Pourquoi je ne considère pas Keynes comme un libéral

mercredi 17 décembre 2008 ·

Avec la situation économique actuelle, plusieurs s'amusent à ramener en vie les idées de John Maynard Keynes. Je ne nie pas son effet sur la science économique et l'histoire de cette science, bien au contraire. Néanmoins, j'admet avoir des difficultés avec le personnage que certains tentent de me vendre comme un brave qui a tenté de sauver le capitalisme lors de la grande dépression. Je soumet cette affirmation à de vastes critiques.

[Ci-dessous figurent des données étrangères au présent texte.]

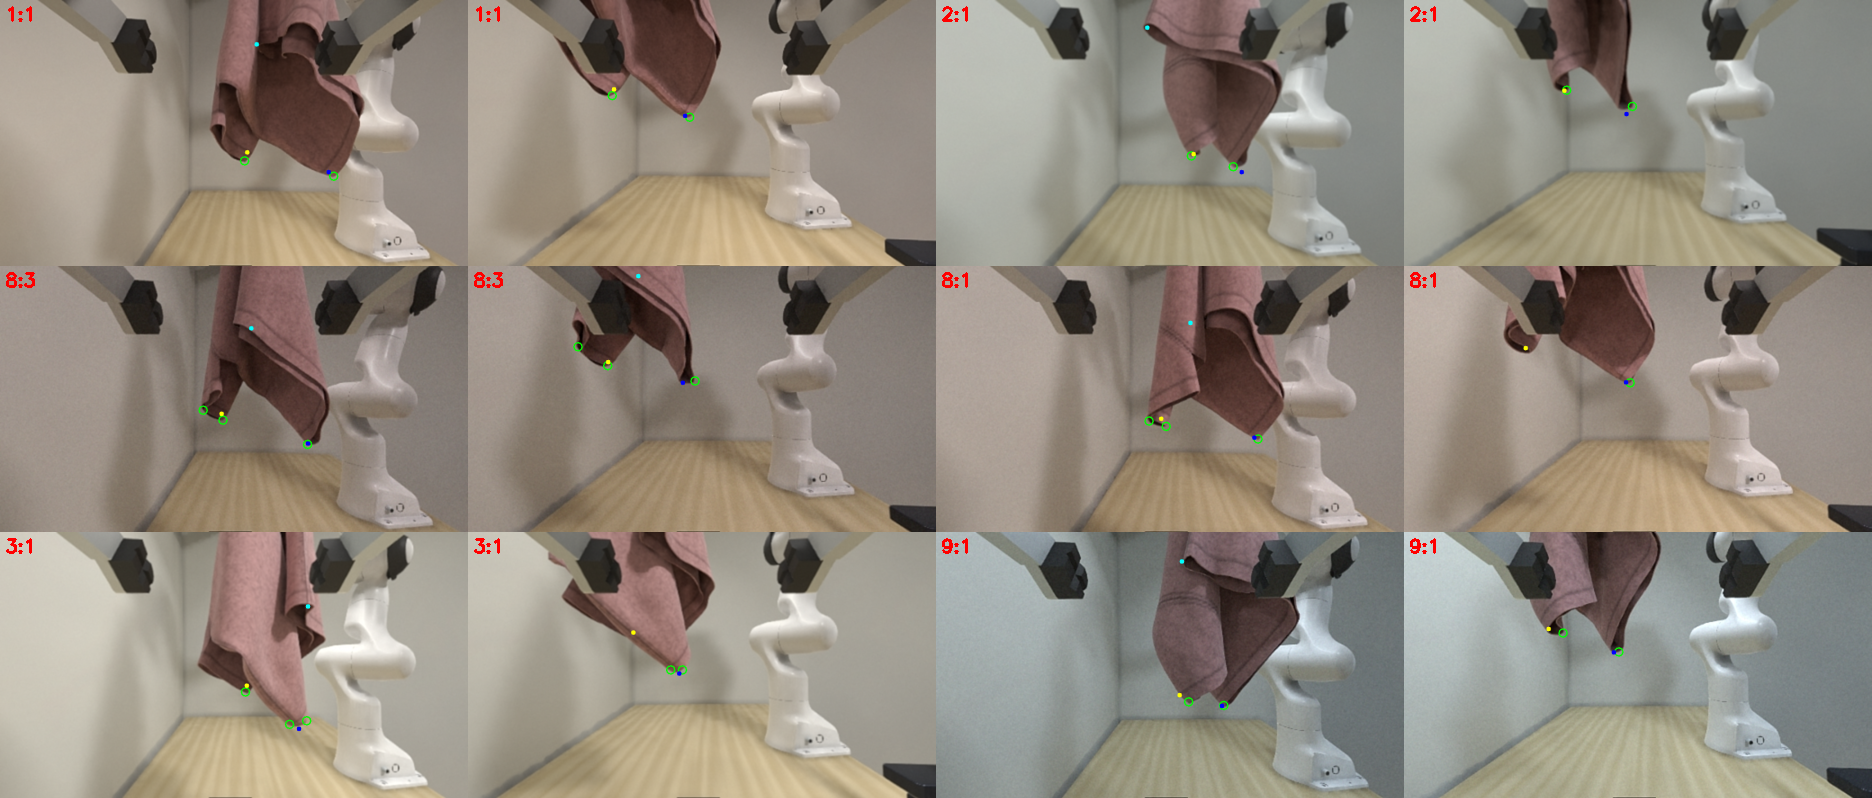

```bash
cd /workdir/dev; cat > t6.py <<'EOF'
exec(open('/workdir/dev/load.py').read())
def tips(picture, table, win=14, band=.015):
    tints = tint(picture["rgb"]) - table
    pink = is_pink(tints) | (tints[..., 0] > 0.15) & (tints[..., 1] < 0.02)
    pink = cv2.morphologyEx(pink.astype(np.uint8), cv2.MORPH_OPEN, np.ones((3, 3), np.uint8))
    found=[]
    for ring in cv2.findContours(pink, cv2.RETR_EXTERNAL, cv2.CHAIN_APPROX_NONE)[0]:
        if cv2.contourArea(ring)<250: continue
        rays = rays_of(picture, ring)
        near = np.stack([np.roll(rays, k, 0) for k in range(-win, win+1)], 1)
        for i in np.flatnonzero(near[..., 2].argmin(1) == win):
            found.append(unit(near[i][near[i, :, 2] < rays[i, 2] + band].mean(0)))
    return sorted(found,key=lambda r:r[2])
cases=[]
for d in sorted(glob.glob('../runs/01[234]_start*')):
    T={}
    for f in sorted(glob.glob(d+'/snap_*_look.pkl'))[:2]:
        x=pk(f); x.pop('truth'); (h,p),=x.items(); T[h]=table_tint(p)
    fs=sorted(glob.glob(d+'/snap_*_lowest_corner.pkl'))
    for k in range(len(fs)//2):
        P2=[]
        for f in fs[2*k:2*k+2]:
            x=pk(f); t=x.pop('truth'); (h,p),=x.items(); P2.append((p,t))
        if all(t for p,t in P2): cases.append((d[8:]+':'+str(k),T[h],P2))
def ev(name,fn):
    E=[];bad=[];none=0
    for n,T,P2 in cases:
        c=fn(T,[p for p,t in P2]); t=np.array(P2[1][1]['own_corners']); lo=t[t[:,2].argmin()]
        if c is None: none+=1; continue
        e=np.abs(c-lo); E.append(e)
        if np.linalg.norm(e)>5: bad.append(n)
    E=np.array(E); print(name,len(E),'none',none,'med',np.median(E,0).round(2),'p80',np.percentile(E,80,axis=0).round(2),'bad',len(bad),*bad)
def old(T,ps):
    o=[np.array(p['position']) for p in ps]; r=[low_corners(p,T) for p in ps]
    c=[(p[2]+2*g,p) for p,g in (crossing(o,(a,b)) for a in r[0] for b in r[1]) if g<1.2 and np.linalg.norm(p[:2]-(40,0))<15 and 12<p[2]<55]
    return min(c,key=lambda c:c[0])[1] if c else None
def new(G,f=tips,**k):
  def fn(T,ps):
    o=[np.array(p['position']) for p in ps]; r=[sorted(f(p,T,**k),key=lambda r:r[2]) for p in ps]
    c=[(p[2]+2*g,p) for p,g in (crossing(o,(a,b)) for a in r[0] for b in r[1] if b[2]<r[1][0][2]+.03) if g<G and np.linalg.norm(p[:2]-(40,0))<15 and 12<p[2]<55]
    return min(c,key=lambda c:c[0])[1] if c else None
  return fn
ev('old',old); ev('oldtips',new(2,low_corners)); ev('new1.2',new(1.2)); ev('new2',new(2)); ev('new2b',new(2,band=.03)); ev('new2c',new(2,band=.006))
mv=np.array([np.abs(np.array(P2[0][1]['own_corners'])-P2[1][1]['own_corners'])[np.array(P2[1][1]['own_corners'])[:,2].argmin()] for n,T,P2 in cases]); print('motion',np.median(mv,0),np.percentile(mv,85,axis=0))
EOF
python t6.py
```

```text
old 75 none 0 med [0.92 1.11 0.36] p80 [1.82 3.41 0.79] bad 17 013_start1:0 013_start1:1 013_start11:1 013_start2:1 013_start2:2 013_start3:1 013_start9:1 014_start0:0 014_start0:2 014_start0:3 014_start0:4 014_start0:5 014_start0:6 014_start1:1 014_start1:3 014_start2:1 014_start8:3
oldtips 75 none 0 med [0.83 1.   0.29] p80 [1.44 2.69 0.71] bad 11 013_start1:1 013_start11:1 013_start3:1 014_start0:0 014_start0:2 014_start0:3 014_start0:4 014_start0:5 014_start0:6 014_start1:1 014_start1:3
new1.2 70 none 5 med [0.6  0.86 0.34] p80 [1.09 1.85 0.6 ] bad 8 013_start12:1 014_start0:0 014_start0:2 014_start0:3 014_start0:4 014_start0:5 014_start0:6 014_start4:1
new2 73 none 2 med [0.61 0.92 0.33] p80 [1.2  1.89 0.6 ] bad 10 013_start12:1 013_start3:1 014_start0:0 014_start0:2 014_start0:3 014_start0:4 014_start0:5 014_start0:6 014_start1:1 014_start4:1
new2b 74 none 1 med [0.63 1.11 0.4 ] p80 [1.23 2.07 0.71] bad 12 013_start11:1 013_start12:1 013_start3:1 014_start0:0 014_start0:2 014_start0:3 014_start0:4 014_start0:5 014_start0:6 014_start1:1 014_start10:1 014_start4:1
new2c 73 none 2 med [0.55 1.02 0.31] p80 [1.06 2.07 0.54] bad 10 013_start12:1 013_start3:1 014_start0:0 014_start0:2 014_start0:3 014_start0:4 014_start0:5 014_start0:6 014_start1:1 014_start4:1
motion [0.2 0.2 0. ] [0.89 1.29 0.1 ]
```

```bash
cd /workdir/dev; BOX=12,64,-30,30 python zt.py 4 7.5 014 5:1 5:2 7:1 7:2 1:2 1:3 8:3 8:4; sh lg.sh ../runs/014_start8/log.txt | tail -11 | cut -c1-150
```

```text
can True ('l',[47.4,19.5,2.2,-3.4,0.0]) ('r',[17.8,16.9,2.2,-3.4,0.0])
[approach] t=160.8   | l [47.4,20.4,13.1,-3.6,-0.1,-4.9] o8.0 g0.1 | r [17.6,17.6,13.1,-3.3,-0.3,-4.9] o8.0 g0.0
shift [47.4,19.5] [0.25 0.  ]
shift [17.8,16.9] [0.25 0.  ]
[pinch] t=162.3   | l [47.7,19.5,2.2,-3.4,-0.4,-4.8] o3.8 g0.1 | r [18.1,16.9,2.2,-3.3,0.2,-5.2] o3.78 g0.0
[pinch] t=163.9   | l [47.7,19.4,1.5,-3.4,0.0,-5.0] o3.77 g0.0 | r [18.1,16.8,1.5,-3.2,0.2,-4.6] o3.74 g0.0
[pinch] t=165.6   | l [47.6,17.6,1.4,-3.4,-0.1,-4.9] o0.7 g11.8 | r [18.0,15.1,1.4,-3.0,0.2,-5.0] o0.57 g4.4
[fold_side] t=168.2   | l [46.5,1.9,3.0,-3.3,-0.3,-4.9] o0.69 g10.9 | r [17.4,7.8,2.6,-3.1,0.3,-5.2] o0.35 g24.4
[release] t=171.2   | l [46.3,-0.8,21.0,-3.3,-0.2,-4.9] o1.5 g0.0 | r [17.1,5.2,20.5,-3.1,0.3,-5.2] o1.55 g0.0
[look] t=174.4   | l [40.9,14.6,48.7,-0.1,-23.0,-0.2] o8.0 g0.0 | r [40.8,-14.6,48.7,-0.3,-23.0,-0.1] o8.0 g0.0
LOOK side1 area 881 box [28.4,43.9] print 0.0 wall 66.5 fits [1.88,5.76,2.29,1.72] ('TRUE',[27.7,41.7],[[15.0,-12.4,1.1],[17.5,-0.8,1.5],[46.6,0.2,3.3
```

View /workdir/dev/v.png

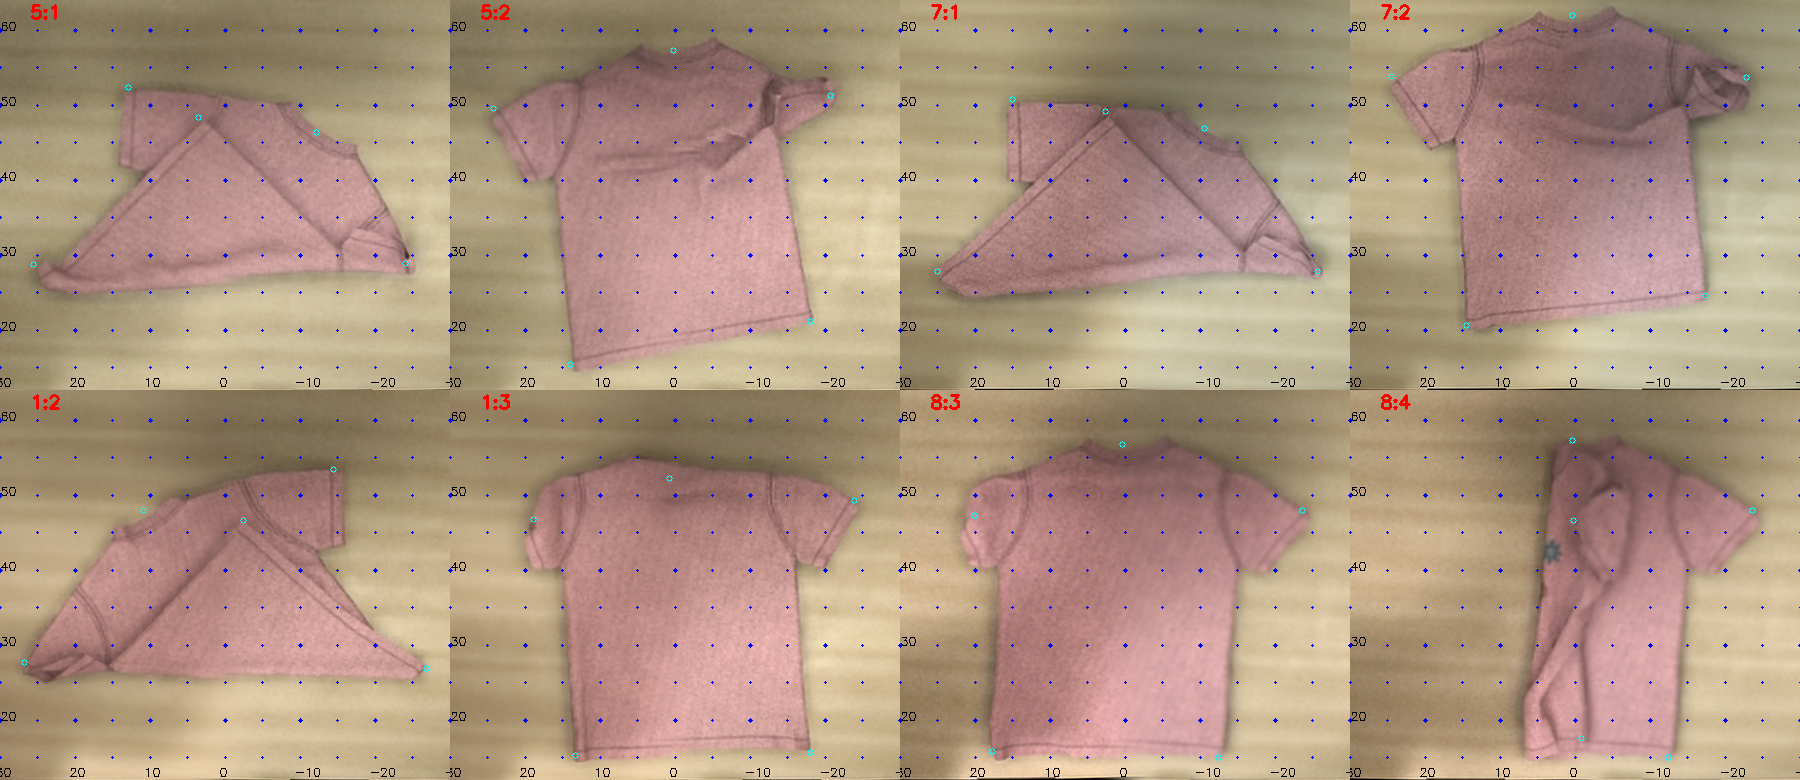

En premier lieu, il est facile de dire que le marché a échoué dans son auto-correction alors que dans les derniers 6 mois, les gouvernements ont passé le plus clair de leur temps à intervenir sur une échelle sans précédent dans l'économie multipliant les plans de sauvetage (et de l'automobile) les déficits, les plans de relance et la reréglementation des marchés. C'est un peu comique comme accusation quand l'intervention gouvernementale a tout fait pour empêcher la correction des marchés.

Mais bon, ceux qui disent que le marché ne s'est pas corrigé disent aussi qu'il faut sauver le capitalisme de lui-même. Pour ce faire, ils invoquent l'âme de John Maynard Keynes qu'ils qualifient de grand économiste libéral. Il était un économiste soit, mais pas du tout libéral. Keynes est peut-être paru publiquement comme un libéral faisait appel à certains sentiments libéraux sur le plan social. Mais il a fait plusieurs déclarations qui peuvent nous laisser sceptique. Comme le souligne l'historien Ralph Raico, l'oeuvre de Keynes (Théorie Générale) a été accueuillie avec beaucoup d'enthousiasme de la part des dirigeants nazis. Ce n'est pas une culpabilité par association ici, Keynes faisait un appel directement à eux lorsqu'il disait (Théorie Générale):
"qu'il va sans dire que la théorie de la production dans son ensemble, que ce livre cherche à présenter, s'adapte beaucoup mieux aux conditions d'un État totalitaire, que ne le fait la théorie de la production et de la répartition d'une production donnée, lorsqu'elle est réalisée dans les conditions de la libre concurrence, avec une large dose de laissez-faire"
Il a par la suite endossé le livre de Sidney et Beatrice Webb, deux artisans communistes Britanniques qui ont fait l'objet de critiques pour leur livre Soviet Communism. Les auteurs ont été en Russie soviétique ou ils furent alimentés de citations, statistiques (prouvées bidons) et entrevues pour illustrer la grandeur du régime communiste. Keynes en a fait une revue très élogieuse(toujours dans Raico) :
But the new system is now sufficiently crystallised to be reviewed. The result is impressive. The Russian innovators have passed,not only from the revolutionary stage, but also from the doctrinaire stage.There is little or nothing left which bears any special relation to Marx and Marxism as distinguished from other systems of socialism. They are engaged in the vast administrative task of making a completely new set of social and economic institutions work smoothly and successfully over a territory so extensive that it covers one sixth of the land surface of the world.
Néanmoins, cette version est contradictoire avec le biographe de Keynes, Robert Skidelsky qui dit que son histoire d'amour avec la Russie est morte en 1928 lors d'une visite au pays. Néanmoins, la critique fut écrite en 1936. Soit Keynes a changé d'avis, soit il a écrit cette revue littéraire pour plaire à ses amis les Webbs.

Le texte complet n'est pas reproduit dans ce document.